Portons haut notre mémoire et nos symboles

lundi 21 mai 2012.
 

J’avoue avoir eu la gueule de bois en découvrant le score du Front national et plus encore la fusion idéologique qui s’opère sous nos yeux entre la droite dite républicaine et l’extrême droite. Cette convergence ne me surprend pas car le Sarkophage, « On change tout  ! », a publié de nombreuses analyses prouvant que cette nouvelle extrême droite est mondialement la relève de la droite, à ce titre, le vote FN n’est nullement un vote anti-système, c’est même le choix du système pour faire face à son effondrement.

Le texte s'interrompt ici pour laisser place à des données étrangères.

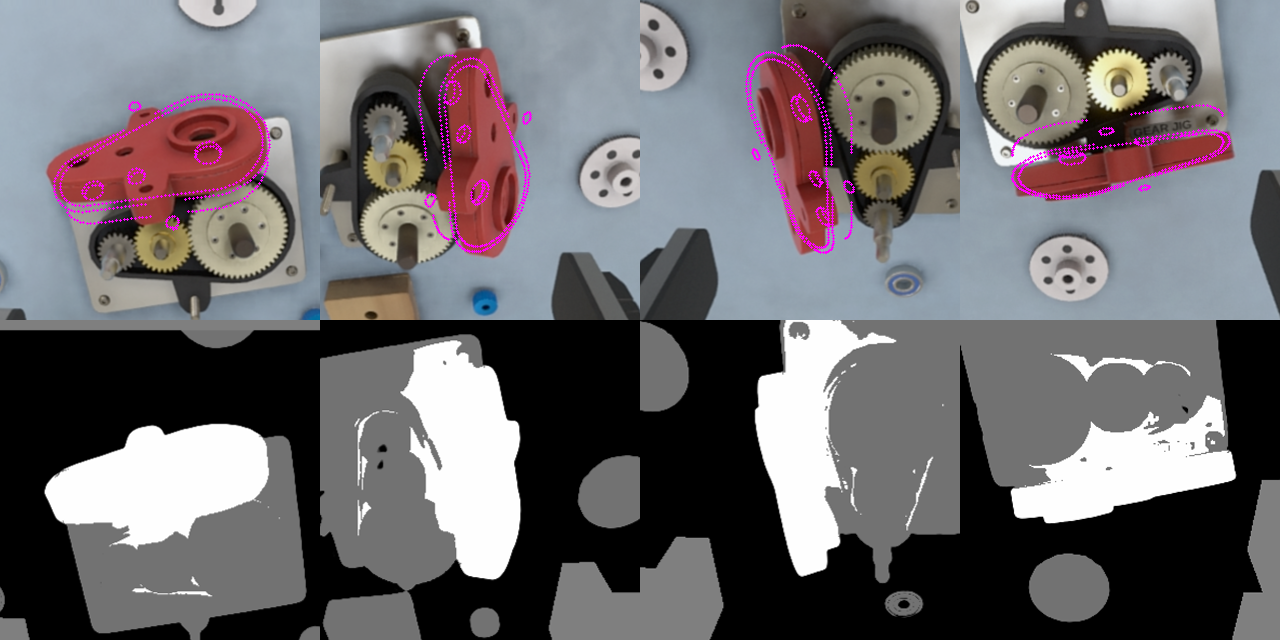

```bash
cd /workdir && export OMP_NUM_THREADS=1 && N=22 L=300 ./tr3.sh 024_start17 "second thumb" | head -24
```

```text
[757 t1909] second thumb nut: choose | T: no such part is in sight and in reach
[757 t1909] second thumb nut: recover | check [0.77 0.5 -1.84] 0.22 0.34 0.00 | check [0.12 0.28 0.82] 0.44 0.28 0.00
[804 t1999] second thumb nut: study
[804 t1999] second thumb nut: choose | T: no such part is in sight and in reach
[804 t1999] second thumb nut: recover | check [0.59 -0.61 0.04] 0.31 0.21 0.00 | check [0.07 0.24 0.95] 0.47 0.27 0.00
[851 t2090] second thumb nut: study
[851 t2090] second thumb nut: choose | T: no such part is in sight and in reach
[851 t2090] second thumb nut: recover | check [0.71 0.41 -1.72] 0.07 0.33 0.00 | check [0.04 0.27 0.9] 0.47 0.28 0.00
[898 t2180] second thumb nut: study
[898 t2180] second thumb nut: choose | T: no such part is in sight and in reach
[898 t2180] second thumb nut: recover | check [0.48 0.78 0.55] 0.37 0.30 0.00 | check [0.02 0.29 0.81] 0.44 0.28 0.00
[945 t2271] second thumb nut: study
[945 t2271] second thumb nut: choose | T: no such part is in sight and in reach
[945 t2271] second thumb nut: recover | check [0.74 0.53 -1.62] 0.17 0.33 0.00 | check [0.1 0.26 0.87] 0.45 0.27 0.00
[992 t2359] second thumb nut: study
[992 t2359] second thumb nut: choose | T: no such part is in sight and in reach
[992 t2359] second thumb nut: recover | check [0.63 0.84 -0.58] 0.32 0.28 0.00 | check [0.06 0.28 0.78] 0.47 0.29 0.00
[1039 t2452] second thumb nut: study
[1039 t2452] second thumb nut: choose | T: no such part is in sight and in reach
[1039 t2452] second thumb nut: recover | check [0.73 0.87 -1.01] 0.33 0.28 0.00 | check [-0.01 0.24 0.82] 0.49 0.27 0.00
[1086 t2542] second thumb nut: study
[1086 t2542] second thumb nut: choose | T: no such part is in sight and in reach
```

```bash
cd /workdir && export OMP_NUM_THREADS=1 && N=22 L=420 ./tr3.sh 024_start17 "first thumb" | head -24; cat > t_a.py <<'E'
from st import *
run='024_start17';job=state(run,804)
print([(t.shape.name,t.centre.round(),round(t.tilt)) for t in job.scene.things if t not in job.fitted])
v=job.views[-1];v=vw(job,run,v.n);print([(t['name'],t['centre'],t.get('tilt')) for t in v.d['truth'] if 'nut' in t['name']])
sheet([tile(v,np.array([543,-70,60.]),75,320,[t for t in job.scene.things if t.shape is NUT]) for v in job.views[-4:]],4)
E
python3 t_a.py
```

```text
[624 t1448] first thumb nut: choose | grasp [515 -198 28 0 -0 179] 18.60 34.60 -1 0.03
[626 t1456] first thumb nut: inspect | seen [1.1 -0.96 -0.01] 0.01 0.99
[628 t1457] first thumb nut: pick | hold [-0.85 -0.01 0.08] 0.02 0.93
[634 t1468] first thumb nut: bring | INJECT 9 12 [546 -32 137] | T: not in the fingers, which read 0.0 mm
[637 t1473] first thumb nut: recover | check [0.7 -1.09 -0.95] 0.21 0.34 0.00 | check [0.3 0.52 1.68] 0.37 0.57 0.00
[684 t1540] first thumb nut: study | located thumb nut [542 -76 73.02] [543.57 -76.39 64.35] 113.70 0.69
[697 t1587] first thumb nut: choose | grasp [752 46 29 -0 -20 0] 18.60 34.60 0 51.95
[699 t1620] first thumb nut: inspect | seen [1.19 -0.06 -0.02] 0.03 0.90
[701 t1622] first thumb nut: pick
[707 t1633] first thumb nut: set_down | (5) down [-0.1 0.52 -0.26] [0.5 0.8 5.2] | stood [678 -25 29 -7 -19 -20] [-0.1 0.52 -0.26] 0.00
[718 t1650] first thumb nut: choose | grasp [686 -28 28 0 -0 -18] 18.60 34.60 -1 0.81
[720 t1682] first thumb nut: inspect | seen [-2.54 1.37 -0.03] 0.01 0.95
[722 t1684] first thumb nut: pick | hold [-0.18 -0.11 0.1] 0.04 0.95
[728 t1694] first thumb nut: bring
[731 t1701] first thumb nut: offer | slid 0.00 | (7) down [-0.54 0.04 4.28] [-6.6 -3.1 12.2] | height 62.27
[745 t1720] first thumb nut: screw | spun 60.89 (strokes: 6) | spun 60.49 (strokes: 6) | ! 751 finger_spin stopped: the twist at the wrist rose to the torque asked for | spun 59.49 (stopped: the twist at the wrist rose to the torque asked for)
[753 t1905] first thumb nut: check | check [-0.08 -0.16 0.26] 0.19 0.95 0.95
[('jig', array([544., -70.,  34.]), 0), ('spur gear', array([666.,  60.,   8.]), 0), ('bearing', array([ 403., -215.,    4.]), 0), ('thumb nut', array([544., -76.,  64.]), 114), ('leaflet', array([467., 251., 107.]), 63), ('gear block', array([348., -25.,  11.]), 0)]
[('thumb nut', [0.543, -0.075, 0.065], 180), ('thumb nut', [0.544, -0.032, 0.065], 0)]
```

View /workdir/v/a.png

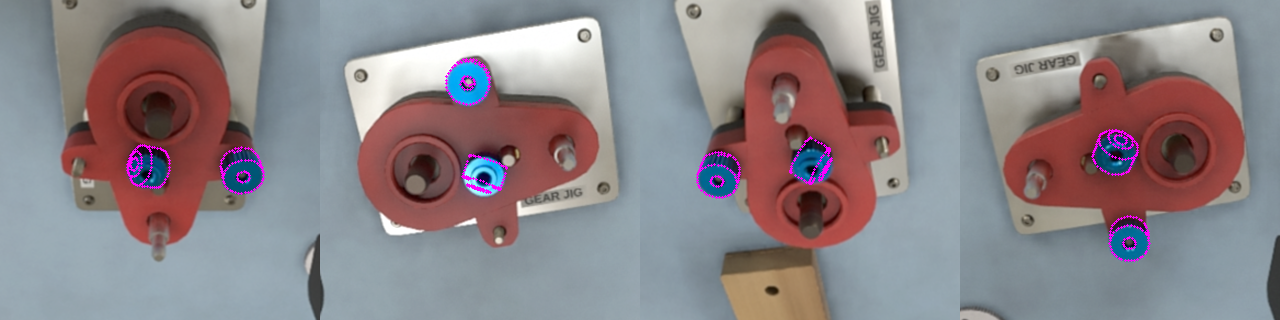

La vieille promesse de la droite, c’était le mythe de la croissance folle (le fameux « travailler plus pour gagner plus » de Sarkozy en 2007). C’est aujourd’hui du « sang et des larmes », c’est-à-dire une promesse d’austérité pour les peuples à l’instar de la Grèce. La promesse que fait cette nouvelle droite extrême, devenue une sorte de Père Fouettard, c’est un niveau minimum de protection sociale aux seuls nationaux (d’où l’importance dans son discours de la question des frontières) et un État musclé qui institue des lois d’exception, qui crée un état de siège. Nous en avons un bon symptôme avec la centralité de la question de l’insécurité dans son discours alors que tous les travaux scientifiques montrent que la violence n’a jamais été aussi faible… Ce paradoxe correspond certes à la réaction d’une société qui ne tolère plus la violence (Norbert Elias) mais il témoigne aussi d’une fascination croissante pour un État musclé, pour un État Moloch.

Cette droite qui s’extrême-droitise manifeste une véritable fascination pour la violence qu’elle dénonce. Cette violence est la seule forme de jouissance que le système reconnaît désormais aux 99%  : jouissance perverse que procure la chasse à plus pauvre que soi (les salariés sommés de s’en prendre aux « assistés » (sic), les smicards aux érémistes, les érémistes aux SDF, etc.)  ; jouissance perverse aussi dans la chasse aux étrangers (en France, « ceux qui ressemblent à des musulmans » (sic), dans certaines villes de Flandre, « ceux qui ressemblent à des Français »…). Personne ne sera à l’abri.

Cette nouvelle droite ne reculera devant rien pour organiser cette violence symbolique, sociale, policière. La droite est assez intelligente pour savoir qu’on ne joue jamais impunément avec certains symboles. L’OPA de « SarkoPen » sur le 1er Mai relève fondamentalement du registre d’une violence expiatoire. Parler de « vrai travail », c’est déjà en creux parler de la « vraie France » et des « vrais Français »  ! Le régime de Vichy s’y était essayé avec la Saint-Philippe. Pie XII avait suivi, en 1953, avec la Saint-Joseph. Le F-Haine viole le 1er Mai, depuis vingt ans, avec sa mascarade autour de la figure de Jeanne d’Arc.

La lutte des classes se fait aussi symbole contre symbole, mémoire contre mémoire, manif contre manif. Nous devons donc opposer au roman national de la droite le roman national de la gauche. Nous devons rappeler que la Fête du travail fut d’abord une création de 1793, célébrée le 1er pluviôse (en janvier), qu’elle fut reprise ensuite par Godin, le père du Familistère (ancêtre de l’économie sociale). Le massacre de Chicago, en 1886, se terminera par l’arrestation, le procès et la pendaison de quatre anarchistes… qui seront reconnus naturellement plus tard innocents. Sur la tombe de l’un d’eux, on lit  : « Un jour viendra où notre silence sera plus puissant que les voix que vous étranglez aujourd’hui. »

(*) A publié récemment le Socialisme gourmand, Éditions La Découverte.